可陆瑾舟说的没错,她总是惹怒他,确实是没好处。
强行的,她咽下满腔的怒火,撇开了头。
两个人结婚后,陆瑾舟嘴巴上说要好好对她,生活中,陆瑾舟确实也从来没有亏待过她,该有的尊重跟礼貌,他对她都有。
可是,让唐晚渔无法忍受的是,每晚两个人躺在一张床上,陆瑾舟就像一条咸鱼一样,从来不主动碰她。
偶尔她忍不住,主动扑过去想撩他,他总是以很累为借口搪塞,推开她然后就背对着她睡了。
从两个人领证结婚到现在,从来没有过过真正的夫妻生活。
这算哪门子夫妻。
唐晚渔马上都快三十岁了。
都说女人三十如狼,四十似虎,她是个正常女人,是有需求的。
想到这些,唐晚渔就更气了。
不行,她不要当个活寡妇,每天清心寡欲的跟陆瑾舟当和尚似的夫妻,一定要在床上征服陆瑾舟。
一定要。
......
慕夏是晚上八点多回到晋洲的。
飞机一落地,她就给沈鹿溪打电话,听说沈鹿溪在医院后,她吓的浑身一激灵,忙问出什么事了。
“我没事,是沈时砚受伤了。”沈鹿溪回答。
“沈时砚?!”慕夏又懵了,“宝贝儿,你跟沈时砚复合啦?”
“嗯,复合了。”沈鹿溪点头。
“我滴个神呀!”慕夏惊了,“你怎么就跟他又复合了?”
沈鹿溪想了想,笑着道,“既然上天注定了我们要在一起,那趁晚不如趁早,别再折磨自己,多享受几年。”

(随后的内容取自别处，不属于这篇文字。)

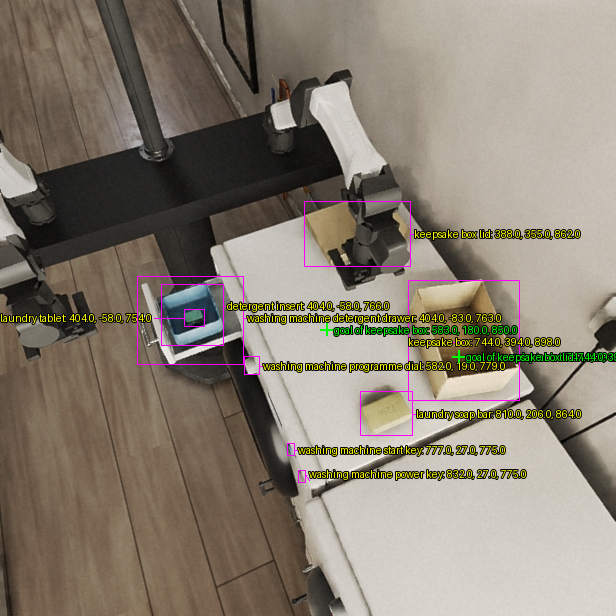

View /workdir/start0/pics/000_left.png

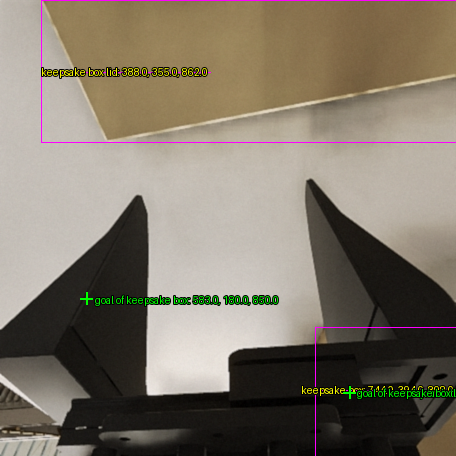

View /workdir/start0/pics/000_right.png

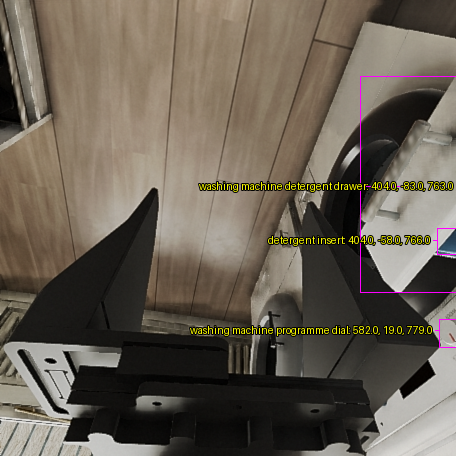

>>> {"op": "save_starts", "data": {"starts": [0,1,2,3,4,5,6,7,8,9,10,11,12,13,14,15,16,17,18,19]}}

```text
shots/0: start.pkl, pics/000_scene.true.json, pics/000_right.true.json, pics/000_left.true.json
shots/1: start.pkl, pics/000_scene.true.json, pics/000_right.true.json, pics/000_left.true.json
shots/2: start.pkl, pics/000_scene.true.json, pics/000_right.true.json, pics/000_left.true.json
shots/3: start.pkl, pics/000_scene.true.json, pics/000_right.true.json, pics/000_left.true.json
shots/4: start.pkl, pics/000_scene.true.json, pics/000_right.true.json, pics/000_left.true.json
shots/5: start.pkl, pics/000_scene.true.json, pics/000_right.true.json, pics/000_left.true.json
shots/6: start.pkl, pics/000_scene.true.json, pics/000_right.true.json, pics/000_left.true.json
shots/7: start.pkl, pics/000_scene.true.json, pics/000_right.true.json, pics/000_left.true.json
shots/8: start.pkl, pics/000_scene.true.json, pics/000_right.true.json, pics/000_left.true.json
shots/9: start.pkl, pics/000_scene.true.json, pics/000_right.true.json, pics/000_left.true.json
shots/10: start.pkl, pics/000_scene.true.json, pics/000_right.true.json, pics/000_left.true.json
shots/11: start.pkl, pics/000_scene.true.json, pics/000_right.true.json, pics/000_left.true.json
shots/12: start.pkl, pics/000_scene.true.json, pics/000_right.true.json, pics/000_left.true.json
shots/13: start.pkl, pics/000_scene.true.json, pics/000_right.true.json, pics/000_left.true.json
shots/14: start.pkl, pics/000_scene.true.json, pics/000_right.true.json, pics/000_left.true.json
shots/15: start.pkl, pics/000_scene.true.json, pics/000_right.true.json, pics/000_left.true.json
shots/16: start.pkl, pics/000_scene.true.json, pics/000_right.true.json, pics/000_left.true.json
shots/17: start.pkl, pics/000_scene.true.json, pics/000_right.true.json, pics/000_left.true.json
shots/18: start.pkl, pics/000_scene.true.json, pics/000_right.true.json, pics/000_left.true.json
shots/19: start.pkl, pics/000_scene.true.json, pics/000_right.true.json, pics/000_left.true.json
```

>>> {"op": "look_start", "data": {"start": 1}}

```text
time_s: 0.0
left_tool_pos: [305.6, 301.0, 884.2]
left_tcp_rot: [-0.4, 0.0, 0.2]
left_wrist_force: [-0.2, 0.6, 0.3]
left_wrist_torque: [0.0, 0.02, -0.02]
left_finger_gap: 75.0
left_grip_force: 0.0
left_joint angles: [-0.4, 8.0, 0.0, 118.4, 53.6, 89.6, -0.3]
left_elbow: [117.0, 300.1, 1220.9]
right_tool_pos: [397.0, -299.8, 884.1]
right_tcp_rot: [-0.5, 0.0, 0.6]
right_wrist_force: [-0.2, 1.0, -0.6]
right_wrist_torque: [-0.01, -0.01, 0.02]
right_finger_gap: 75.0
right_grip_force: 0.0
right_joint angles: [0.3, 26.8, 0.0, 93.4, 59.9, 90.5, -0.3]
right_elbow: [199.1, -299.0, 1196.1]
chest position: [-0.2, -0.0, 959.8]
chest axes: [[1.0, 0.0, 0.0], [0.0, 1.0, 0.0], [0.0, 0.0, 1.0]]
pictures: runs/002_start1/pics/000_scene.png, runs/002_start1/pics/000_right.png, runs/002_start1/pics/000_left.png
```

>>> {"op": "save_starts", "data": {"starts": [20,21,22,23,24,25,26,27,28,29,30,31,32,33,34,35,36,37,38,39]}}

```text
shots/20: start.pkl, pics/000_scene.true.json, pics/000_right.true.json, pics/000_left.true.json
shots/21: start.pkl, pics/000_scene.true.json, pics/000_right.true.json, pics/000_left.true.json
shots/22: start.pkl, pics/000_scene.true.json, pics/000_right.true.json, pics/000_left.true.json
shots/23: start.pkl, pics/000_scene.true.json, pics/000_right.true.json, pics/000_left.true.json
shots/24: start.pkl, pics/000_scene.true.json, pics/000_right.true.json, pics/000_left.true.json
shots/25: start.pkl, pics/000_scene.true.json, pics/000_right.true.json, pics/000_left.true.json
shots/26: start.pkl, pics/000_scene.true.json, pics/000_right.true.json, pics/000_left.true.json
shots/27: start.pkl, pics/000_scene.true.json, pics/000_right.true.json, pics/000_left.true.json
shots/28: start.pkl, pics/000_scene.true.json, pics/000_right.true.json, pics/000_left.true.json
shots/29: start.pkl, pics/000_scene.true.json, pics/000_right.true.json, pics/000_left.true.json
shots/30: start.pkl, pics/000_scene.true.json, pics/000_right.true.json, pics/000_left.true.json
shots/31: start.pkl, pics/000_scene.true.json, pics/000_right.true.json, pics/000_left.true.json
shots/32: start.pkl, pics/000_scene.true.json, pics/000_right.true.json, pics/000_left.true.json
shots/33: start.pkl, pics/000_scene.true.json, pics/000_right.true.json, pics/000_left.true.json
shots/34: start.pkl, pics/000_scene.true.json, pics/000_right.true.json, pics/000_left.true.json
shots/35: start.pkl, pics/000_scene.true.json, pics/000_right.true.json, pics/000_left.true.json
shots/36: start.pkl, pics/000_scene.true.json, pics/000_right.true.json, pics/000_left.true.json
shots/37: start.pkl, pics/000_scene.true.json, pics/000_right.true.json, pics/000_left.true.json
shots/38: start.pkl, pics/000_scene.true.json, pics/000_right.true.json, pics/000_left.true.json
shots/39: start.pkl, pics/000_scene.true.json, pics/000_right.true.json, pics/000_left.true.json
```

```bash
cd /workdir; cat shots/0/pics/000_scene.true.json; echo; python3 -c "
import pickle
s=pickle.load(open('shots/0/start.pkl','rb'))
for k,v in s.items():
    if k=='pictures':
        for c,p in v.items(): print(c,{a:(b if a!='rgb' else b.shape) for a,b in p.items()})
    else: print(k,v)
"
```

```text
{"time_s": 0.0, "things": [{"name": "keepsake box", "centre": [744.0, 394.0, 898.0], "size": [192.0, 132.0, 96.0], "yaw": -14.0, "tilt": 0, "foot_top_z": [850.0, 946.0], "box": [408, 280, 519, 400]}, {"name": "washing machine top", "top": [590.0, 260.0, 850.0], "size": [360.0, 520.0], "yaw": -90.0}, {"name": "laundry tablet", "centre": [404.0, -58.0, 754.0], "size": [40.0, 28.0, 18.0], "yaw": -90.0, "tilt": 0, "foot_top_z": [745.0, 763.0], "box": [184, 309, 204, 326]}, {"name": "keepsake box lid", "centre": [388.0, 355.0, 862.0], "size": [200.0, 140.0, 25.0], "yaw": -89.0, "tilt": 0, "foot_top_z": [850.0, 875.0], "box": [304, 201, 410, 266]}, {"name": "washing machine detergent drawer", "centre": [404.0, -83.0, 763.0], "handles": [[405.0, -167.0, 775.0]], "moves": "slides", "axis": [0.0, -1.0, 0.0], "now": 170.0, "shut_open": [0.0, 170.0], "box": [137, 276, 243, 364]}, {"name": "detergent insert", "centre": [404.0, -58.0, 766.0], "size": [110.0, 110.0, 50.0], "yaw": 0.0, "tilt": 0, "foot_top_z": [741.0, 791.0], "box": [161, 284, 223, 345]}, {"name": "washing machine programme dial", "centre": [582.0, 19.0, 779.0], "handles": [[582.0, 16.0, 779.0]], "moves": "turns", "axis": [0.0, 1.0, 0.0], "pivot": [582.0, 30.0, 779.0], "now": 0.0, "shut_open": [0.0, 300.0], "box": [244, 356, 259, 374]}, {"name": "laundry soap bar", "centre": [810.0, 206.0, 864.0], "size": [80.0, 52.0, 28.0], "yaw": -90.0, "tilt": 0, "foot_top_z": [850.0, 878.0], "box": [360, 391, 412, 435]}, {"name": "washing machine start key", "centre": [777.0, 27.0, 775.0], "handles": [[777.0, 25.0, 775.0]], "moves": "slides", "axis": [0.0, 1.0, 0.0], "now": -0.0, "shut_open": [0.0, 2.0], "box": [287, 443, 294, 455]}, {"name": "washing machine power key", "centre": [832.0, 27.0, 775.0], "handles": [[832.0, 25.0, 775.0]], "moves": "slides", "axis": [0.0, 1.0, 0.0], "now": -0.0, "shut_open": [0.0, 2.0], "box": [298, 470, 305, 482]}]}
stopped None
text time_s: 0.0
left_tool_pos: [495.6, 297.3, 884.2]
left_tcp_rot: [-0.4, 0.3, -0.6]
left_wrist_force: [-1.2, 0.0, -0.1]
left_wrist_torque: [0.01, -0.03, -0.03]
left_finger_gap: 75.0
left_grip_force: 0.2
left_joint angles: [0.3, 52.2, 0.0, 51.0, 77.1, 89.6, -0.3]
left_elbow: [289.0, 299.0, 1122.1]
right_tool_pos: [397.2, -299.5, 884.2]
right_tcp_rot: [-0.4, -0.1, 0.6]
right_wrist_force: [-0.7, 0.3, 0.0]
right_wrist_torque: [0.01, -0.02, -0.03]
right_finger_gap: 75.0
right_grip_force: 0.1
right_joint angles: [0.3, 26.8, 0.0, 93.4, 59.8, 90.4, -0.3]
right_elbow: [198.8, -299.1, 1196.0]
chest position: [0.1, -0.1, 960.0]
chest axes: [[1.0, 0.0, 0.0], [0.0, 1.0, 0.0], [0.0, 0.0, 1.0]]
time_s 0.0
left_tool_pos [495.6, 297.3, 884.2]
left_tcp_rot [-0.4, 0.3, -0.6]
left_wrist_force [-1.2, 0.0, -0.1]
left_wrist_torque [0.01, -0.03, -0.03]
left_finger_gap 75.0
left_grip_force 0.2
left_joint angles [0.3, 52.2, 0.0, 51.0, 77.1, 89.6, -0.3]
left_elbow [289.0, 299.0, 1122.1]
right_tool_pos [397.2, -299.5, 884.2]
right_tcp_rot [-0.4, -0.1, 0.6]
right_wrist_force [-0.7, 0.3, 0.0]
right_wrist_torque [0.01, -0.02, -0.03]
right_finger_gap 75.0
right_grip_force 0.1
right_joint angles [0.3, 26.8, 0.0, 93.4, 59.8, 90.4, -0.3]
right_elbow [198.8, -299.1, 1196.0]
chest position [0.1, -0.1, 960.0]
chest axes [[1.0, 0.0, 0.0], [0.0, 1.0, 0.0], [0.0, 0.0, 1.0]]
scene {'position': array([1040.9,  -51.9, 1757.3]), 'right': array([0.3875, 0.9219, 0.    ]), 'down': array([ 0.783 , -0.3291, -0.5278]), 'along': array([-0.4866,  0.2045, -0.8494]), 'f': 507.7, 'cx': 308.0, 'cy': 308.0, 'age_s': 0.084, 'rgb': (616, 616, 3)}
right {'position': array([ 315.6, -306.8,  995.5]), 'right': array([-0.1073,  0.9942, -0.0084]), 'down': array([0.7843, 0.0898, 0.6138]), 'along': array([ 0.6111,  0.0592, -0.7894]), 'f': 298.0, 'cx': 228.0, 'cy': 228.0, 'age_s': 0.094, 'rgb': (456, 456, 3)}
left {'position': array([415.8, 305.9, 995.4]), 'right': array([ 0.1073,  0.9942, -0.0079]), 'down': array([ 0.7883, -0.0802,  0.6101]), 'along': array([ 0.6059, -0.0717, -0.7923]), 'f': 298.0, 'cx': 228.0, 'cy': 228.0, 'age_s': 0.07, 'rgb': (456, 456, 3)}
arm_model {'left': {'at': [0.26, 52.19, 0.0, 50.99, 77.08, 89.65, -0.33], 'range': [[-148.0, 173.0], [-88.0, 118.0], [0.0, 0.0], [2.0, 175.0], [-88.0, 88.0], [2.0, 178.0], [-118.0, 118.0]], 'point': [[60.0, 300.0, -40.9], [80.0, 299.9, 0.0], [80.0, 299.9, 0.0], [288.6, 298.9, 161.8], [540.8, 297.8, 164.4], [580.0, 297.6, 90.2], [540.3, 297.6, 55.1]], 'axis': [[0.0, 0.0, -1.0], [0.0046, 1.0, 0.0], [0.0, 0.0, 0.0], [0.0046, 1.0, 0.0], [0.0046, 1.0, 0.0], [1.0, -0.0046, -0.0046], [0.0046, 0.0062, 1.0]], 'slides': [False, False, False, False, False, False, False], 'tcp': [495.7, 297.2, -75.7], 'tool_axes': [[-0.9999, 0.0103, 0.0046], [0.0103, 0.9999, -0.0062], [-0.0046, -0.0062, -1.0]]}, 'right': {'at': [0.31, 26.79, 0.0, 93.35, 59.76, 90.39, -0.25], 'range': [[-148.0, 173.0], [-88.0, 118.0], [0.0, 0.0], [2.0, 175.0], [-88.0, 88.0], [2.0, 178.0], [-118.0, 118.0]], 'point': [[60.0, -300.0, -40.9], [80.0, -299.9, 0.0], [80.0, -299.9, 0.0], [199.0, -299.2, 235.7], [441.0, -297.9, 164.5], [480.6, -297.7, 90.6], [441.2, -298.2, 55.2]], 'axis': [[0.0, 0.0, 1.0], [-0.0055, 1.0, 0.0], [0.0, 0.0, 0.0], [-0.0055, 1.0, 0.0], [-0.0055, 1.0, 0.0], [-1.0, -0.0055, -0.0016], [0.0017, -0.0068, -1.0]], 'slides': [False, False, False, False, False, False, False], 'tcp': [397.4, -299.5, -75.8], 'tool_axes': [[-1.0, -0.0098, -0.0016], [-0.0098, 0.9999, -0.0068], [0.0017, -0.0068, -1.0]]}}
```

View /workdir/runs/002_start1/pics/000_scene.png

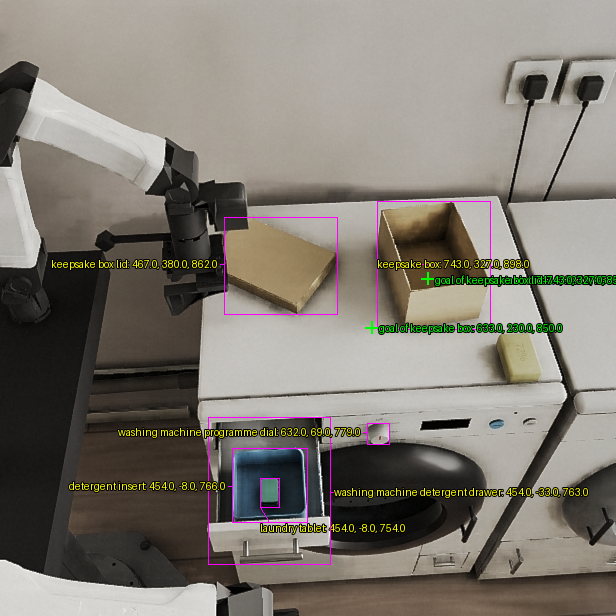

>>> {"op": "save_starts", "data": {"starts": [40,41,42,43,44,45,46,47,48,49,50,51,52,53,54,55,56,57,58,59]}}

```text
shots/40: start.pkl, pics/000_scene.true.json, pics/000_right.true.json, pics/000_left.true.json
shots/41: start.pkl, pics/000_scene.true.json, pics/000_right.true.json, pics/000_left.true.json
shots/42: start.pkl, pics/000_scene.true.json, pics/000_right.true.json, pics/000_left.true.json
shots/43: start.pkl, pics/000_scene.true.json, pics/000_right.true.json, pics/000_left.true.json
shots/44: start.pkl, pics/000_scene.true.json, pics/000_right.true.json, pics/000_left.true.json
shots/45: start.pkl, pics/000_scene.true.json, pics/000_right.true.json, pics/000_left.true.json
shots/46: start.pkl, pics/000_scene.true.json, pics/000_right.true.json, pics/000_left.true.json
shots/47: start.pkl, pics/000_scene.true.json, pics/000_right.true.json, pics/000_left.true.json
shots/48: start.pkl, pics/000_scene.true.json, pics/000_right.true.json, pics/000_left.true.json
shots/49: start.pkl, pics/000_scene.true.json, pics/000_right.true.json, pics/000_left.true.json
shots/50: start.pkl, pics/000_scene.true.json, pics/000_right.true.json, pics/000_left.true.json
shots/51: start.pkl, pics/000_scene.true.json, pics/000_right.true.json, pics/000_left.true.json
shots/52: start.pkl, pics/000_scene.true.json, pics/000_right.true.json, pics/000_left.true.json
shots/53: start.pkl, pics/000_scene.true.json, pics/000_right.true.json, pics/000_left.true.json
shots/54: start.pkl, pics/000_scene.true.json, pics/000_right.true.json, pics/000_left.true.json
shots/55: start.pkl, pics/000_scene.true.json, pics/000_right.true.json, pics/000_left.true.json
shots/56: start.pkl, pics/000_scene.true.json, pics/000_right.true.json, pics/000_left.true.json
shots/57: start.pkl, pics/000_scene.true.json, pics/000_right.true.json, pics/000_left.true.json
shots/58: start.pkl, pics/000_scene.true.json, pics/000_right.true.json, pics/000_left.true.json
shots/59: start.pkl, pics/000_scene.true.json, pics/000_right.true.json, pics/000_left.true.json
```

“啧啧!”慕夏连连惊叹,悄咪咪问,“那沈时砚不会是因为肾虚住的院吧?”
沈鹿溪听着,成功被她逗乐,“暂时不是,不知道以后会不会?”
慕夏也不废话了,直接道,“把医院地址和病房号告诉我,我现在过去。”
“对了,宝儿,你想吃什么,我打包带过去。”她又问。
她这样问,沈鹿溪毫不客气,报了一大串的菜名。
她这几天在医院,为了照顾沈时砚,都跟着他吃的很清淡,确实是想换换胃口。
“好呢,等我,一个小时之内,我肯定到。”
......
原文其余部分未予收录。